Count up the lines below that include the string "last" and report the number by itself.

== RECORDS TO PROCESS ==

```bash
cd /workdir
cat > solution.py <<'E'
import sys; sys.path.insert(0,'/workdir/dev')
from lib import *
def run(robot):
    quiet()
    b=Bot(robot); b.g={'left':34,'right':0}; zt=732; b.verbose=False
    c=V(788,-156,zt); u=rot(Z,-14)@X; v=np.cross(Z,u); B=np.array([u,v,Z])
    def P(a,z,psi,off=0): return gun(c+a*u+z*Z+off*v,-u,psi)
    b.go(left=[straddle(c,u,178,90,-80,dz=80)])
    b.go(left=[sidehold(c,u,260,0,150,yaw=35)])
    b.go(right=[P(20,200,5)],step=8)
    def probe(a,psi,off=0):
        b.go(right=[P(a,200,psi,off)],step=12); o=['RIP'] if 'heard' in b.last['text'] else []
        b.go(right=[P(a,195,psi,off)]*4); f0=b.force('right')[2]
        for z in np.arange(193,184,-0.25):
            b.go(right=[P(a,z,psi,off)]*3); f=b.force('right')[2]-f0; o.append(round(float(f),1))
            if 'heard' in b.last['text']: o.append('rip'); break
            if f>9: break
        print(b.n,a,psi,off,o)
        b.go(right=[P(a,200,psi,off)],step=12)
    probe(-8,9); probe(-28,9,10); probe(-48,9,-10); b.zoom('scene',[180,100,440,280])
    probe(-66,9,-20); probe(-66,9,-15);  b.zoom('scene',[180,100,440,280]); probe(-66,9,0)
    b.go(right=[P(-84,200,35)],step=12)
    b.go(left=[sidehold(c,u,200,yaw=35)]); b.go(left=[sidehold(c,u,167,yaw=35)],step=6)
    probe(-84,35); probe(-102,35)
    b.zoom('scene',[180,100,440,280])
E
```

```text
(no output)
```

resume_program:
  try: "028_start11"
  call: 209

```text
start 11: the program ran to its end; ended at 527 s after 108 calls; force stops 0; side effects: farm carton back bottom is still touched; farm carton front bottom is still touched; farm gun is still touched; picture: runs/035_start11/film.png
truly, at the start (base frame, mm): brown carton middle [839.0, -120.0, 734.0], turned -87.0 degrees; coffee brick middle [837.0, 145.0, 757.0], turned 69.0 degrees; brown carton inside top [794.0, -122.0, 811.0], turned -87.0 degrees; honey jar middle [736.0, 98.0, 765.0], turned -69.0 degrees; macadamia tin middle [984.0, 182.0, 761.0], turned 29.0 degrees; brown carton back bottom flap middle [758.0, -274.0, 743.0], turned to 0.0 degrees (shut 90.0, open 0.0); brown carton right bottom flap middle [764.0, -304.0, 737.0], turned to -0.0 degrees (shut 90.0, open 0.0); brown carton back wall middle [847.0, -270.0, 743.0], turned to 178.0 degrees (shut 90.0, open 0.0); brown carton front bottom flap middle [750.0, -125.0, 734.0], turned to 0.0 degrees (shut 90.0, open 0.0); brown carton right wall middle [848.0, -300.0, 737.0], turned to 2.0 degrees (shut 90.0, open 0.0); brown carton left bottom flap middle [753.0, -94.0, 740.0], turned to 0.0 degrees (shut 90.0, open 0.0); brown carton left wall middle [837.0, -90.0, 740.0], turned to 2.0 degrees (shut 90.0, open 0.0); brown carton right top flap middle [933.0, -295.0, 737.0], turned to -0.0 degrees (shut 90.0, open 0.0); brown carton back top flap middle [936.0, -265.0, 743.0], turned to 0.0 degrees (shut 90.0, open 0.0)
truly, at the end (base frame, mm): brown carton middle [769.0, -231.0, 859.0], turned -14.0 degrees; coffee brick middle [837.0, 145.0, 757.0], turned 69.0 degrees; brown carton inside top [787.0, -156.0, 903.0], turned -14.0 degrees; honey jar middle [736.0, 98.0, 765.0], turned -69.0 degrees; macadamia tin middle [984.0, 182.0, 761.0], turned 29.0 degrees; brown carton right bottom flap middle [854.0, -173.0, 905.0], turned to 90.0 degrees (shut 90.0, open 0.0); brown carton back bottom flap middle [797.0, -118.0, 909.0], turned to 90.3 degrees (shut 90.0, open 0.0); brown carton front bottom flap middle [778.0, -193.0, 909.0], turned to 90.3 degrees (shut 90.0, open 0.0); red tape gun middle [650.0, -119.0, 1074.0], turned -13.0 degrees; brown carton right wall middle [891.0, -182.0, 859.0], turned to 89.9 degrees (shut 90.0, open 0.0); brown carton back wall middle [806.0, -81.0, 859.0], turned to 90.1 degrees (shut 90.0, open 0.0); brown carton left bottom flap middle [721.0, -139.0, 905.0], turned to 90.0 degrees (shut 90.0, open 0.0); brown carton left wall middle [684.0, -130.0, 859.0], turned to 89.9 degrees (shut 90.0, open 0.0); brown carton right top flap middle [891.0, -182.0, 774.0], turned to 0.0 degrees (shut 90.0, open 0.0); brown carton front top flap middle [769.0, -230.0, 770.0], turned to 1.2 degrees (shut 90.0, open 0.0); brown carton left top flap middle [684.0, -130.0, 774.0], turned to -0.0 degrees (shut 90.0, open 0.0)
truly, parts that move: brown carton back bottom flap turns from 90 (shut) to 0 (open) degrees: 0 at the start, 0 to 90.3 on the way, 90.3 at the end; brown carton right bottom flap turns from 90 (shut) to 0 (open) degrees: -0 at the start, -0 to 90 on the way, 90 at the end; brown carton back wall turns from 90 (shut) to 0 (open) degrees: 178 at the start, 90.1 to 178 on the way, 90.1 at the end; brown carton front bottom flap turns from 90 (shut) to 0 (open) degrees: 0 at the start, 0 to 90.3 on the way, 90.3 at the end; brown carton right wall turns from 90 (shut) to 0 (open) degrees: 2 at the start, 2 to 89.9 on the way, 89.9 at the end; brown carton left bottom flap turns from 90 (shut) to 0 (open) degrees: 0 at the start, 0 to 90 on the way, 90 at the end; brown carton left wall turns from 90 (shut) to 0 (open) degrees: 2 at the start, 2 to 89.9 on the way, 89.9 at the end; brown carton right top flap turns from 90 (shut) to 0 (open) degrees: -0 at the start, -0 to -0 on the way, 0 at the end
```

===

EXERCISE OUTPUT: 2